Fish Cakes

Fish Cakes

Walleye With Blue Cheese

Fish Cakes




by Chefs Jerry Swanson & Tommy Nuesse


We do this recipe at the Nisswa Grill usually using crab to create a distinctive crabcake. Walleye, though, is just as good. The blue cheese aioli is our favorite accompaniment, but, of course, you can substitute.


For 8 to 10 cakes . . .

8 oz. (1/2 pound) walleye, cooked

11⁄2 c. mayonnaise

4 eggs

1 c. cooked wild rice

1/2 c. shredded Parmesan (or ­substitute your favorite cheese)
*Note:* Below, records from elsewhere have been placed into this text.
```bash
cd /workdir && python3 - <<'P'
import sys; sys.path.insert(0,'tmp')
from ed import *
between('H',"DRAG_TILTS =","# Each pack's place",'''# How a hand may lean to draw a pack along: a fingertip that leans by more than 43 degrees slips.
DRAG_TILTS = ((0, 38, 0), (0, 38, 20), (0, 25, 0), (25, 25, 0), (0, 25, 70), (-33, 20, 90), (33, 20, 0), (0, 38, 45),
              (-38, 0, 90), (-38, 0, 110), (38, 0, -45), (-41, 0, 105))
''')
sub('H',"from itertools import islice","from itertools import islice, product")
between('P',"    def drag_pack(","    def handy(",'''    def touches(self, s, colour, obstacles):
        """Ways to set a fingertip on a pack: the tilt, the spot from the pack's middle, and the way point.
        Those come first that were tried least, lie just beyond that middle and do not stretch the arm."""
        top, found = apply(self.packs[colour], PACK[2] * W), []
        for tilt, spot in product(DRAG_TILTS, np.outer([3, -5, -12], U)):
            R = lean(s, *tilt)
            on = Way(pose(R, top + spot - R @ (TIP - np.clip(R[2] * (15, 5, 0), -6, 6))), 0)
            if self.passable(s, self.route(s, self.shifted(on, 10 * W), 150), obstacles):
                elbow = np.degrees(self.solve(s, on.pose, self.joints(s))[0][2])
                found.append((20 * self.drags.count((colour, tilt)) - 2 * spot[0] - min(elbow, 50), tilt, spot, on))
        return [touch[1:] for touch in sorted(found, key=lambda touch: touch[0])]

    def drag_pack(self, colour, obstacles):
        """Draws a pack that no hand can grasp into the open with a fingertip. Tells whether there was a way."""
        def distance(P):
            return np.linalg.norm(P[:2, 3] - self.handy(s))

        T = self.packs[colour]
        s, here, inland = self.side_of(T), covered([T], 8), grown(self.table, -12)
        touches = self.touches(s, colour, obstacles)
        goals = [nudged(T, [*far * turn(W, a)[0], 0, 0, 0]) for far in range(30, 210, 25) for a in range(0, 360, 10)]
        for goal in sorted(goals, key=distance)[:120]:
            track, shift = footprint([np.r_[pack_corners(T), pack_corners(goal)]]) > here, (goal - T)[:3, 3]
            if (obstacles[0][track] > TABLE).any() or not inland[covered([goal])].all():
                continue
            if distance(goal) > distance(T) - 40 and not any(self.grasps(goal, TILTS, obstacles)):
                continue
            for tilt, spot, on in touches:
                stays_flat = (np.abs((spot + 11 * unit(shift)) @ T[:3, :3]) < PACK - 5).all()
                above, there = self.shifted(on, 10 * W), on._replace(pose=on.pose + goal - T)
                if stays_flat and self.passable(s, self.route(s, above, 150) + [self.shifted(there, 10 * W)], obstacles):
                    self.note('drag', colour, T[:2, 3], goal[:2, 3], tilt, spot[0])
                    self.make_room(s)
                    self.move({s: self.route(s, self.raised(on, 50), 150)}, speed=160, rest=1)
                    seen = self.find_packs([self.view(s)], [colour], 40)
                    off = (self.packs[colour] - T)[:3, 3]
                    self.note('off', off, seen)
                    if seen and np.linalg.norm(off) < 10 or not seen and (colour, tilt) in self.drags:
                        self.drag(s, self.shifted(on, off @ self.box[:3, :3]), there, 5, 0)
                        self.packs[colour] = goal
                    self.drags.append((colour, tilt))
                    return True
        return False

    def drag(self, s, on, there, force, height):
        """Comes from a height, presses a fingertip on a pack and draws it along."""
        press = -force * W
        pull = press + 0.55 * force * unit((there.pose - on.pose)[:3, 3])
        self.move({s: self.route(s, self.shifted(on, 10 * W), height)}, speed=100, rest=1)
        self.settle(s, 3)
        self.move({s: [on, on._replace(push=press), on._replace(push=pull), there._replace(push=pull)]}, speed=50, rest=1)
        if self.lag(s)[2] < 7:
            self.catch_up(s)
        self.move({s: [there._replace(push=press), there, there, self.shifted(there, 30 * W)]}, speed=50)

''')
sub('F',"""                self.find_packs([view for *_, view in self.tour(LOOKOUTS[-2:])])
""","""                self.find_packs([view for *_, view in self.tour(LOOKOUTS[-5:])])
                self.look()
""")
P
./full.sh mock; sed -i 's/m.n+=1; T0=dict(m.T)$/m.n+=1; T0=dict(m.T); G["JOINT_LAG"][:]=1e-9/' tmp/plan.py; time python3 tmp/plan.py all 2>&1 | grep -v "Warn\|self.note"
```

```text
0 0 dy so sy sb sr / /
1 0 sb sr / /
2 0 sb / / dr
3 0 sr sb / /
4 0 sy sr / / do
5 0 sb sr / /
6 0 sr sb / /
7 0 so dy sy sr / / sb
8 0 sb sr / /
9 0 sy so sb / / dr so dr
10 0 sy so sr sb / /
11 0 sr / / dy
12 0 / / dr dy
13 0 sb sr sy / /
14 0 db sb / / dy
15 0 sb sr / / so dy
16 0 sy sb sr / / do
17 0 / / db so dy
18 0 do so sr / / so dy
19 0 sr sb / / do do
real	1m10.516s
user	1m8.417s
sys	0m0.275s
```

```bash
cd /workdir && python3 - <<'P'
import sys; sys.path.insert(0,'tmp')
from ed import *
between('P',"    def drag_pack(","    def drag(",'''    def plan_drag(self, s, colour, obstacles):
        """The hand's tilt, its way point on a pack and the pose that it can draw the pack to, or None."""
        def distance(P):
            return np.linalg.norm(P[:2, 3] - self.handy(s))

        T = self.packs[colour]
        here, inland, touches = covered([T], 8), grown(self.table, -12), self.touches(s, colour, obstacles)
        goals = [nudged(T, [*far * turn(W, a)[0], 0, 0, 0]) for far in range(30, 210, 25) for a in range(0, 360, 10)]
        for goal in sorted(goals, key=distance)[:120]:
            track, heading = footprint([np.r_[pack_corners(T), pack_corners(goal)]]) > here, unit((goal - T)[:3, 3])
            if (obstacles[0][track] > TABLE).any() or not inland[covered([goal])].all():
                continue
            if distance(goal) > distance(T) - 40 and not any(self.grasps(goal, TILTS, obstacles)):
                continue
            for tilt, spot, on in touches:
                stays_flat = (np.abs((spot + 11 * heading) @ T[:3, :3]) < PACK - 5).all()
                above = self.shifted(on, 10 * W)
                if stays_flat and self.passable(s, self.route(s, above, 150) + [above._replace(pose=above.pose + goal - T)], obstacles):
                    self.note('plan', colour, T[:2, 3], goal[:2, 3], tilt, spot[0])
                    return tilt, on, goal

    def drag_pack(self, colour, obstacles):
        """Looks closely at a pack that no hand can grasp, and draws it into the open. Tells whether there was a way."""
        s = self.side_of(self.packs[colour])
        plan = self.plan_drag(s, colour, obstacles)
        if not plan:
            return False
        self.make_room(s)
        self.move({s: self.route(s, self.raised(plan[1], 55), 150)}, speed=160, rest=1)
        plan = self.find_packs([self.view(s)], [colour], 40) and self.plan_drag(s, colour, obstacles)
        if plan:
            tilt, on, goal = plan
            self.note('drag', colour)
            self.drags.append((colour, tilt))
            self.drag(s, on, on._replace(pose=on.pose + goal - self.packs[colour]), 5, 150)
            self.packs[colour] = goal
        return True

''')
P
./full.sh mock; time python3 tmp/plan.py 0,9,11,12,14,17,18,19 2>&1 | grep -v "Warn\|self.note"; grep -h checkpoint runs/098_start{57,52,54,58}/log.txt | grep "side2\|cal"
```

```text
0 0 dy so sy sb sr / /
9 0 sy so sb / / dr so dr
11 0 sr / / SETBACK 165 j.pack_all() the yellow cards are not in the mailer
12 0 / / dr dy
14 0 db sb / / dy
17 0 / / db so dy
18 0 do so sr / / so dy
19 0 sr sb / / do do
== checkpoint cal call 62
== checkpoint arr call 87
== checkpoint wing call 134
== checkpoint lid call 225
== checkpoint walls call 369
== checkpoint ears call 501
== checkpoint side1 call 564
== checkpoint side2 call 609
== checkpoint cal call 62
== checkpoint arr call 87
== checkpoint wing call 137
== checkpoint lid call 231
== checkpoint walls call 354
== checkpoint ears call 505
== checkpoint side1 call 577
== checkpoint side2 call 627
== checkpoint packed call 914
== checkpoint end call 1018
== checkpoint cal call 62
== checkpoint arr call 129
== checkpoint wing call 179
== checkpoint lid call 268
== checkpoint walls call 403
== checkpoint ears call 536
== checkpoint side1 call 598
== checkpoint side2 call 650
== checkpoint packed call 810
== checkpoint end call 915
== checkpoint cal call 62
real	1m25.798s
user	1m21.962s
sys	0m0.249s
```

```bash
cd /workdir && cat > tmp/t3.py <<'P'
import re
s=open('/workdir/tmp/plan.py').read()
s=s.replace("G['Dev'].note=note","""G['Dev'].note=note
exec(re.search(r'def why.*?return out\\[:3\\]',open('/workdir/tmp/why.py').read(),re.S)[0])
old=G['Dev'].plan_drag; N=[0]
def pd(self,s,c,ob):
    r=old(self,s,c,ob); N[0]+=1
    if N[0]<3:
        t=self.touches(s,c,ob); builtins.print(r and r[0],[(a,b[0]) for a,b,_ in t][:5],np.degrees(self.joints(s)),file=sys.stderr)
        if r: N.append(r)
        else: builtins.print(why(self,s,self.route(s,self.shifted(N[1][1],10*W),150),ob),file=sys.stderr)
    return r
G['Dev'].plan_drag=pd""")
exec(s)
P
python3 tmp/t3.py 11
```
4 green onions, chopped, or 1/4 c. chopped yellow onion

1 tsp. garlic powder, or 1 clove fresh garlic

1 package saltine crackers

2 tsp. seasonings (salt, pepper, herbs)

2 tbsp. oil or butter

Blue cheese aioli . . .

1/2 c. mayonnaise

1 tsp. garlic powder or 1 clove fresh garlic, minced

1 oz. crumbled blue cheese

Mix well

(Substitute: blue cheese salad

dressing)

Cook the walleye in simmering water until flesh is firm, about five minutes, then cool.

In a large bowl combine the walleye (flaked), mayonnaise, rice, chopped onion, garlic, and cheese. Add eggs and mix with a fork.

Add seasoning. Crush saltines and fold into batter until mixture is firm enough to form into cakes.

Heat oil or butter in skillet over medium-high heat, form mix into small (2 to 4 oz.) cakes and cook approximately 2 to 3 minutes on each side or until golden brown. Serve with blue cheese aioli.